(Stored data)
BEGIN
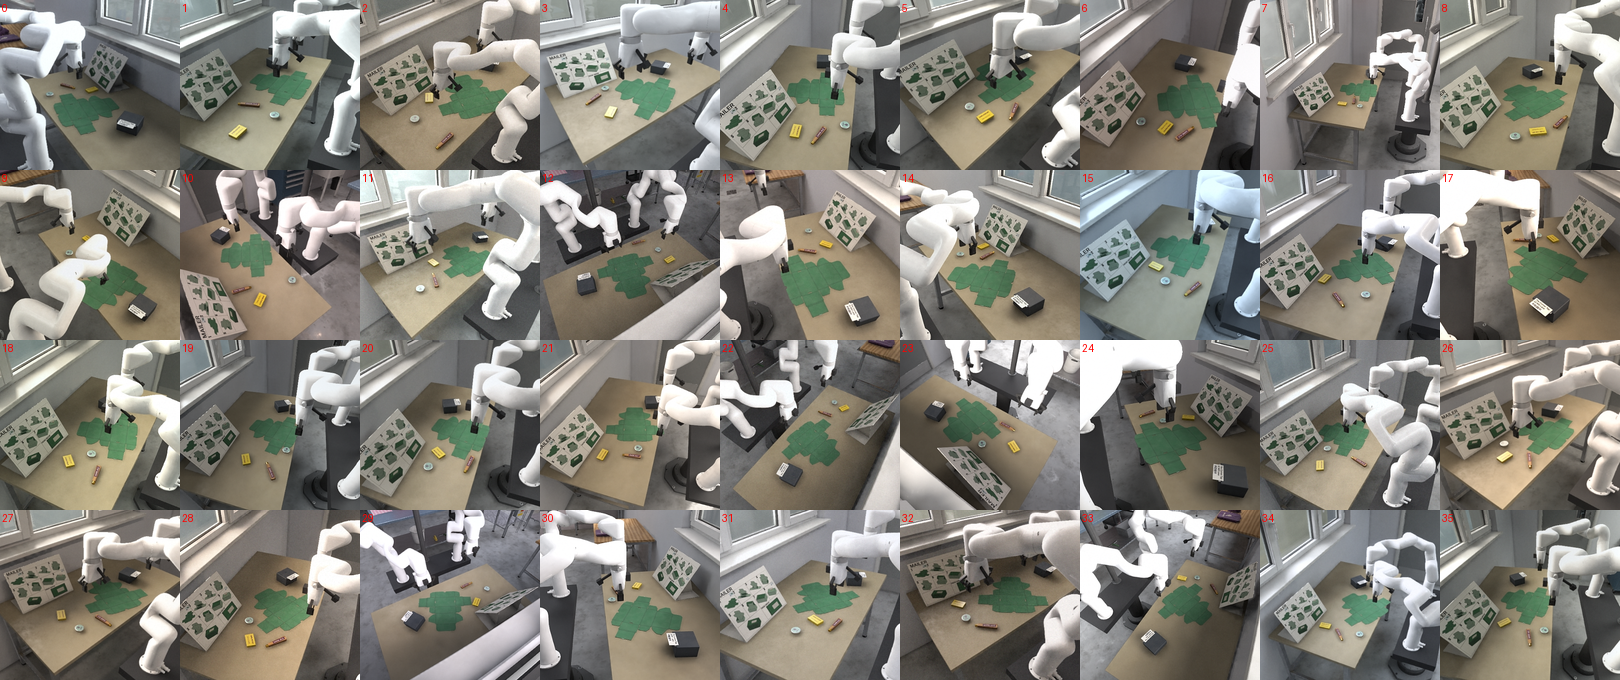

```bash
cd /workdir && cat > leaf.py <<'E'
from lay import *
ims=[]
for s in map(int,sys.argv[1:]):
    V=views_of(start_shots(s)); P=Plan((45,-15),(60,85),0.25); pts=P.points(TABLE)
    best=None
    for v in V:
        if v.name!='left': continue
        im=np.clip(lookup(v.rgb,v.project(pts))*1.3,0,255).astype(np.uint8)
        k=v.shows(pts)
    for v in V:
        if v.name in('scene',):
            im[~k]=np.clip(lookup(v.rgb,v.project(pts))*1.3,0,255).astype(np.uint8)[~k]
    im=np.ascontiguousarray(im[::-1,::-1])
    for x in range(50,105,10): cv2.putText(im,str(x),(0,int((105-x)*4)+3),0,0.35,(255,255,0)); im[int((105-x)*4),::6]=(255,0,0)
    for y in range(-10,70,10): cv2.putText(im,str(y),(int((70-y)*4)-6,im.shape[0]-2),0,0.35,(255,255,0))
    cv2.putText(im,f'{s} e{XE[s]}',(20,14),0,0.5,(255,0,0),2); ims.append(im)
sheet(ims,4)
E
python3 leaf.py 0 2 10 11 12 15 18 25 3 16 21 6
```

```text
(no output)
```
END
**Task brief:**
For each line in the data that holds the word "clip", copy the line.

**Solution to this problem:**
        im=np.clip(lookup(v.rgb,v.project(pts))*1.3,0,255).astype(np.uint8)
            im[~k]=np.clip(lookup(v.rgb,v.project(pts))*1.3,0,255).astype(np.uint8)[~k]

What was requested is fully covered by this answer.